こんにちは、パオロ・マッツァリーノです。先日、横浜で女性が刃物で刺される強盗殺人未遂事件が起きました。テレビのニュースでは一様に、現場が商店街で、防犯カメラが何台も設置されていたのに、なぜ……? みたいな伝えかたをしてました。
なぜ、とはまた愚問ですね。答えはあきらかじゃないですか。防犯カメラでは犯罪は防げないってことですよ。事実からそう推論できないとしたら、それはあなたの思考にバイアスがかかっている証拠です。自分が信じたくないことは考えたくない、認めたくない。だから正解が見えなくなってしまう。霊験あらたかな「防犯カメラ様」のご利益にすがり、犯罪被害というケガレを祓いたいと願う、21世紀の新たな土俗信仰が、あなたの思考をくもらせてるんです。
逆にうかがいますけど、防犯カメラで犯罪が抑止できるという科学的な根拠はあるのですか? 警察署が、どこそこの町で防犯カメラを設置したら犯罪件数が減った、なんて発表をしてるのをときどき目にしますけど、それはほとんどの場合、単純な統計トリックです。種明かしをすると、カメラを設置する前から犯罪は減少傾向だっただけ。そもそも日本は毎年、犯罪件数最低記録を更新し続けてる安全な国であるのをお忘れですか。
あ、信者のみなさんのおっしゃりたいことはわかりますよ。カメラに撮られて捕まるのを恐れるから、犯罪を起こさなくなる! といいたいんでしょ?
それはなんの根拠もない希望的観測にすぎません。現実の犯罪者は防犯カメラに映ることを気にせず犯行に及ぶのです。
コンビニの防犯カメラ設置率が100%だと、誰もが知ってます。なのに、いまだに強盗が入るじゃないですか。ドライブレコーダーに記録されるかもしれないと知ってるのに、あおり運転をするやつは絶えません。こどもの誘拐事件でも、犯人がこどもと一緒に堂々と町を歩いてる姿が防犯カメラに記録されてたりします。
犯罪者の思考回路って、なんか不思議なんですよ。犯罪者は、防犯カメラがあるかもしれないから犯罪をやめよう、とは考えないんです。

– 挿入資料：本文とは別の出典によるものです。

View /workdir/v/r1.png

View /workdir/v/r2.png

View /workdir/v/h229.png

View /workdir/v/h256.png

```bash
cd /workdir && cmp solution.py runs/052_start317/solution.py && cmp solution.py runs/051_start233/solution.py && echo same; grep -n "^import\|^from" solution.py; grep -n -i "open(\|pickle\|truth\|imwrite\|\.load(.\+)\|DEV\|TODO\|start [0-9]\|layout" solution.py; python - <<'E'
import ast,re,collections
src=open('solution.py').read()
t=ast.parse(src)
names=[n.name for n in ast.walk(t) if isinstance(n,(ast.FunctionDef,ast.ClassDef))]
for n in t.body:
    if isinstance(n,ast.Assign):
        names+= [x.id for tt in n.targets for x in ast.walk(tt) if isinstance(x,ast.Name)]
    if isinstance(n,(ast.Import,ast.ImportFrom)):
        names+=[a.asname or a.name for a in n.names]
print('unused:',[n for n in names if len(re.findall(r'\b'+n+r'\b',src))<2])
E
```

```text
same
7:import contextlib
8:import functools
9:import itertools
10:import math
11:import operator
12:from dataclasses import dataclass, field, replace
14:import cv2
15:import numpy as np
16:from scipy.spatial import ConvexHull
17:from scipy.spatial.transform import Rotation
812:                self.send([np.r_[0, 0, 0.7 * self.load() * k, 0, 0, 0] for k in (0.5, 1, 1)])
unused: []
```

防犯カメラ様のご利益にすがりたがる日本人がこれほどまでに増えたのは、イギリスの影響です。
世界に先駆けて、90年代からイギリスのロンドンは、防犯カメラを設置しまくりました。そのおかげで劇的に犯罪が減ったと喧伝されたことで、鵜呑みにした日本の自治体などが、2000年代からこぞって導入しはじめたのです。
しかしイギリスでも、その効果に疑問を呈する声はあがってました。大学教授のノリスさんは、カメラの管理会社や警察が主張した防犯効果の数字には科学的根拠がない、と指摘しています(『フォーサイト』2004年6月号)。
統計を確認すると、94年に比べ2004年の犯罪率はまったく下がってなかったし、犯罪の種類によっては逆に増えていたことがわかりました。効果の怪しいカメラの設置と維持に予算をつぎこみ、警察の予算や警官の人員を減らすのはかえって危険を招きかねないと教授は警告しました。
不幸なことに、それは現実になりました。防犯カメラ先進都市だったロンドンの犯罪発生率は上昇を続け、いまや殺人件数でニューヨークを上回る、治安の悪い都市になってしまいました。カメラに撮られてもいいように、フルフェイスのヘルメットをかぶり盗んだバイクに乗って犯行におよぶ強盗団が出現しました。大規模なテロが起きたこともまだ記憶に新しいでしょう。テロリストもまた、防犯カメラを気にしないんです。
こういう話を聞くとすぐに、ロンドンは移民が多いからだと妄想を語る差別主義者が湧いてきますが、ハズレです。ロンドン在住のブレイディさんのレポート(朝日新聞6月9日付)によると、ロンドン警視庁が、警察力の低下が犯罪増加の原因だと認めたとのこと。ロンドンの警察署や交番は過去8年くらいで半数以上が閉鎖されたそうです。そりゃ犯罪天国になるわな。
まあ、むかしからどこの国でも警察の腐敗や怠慢が問題になってきましたけど、少なくとも犯罪抑止という点では、防犯カメラよりは生身の警察官のほうがあてにできるようです。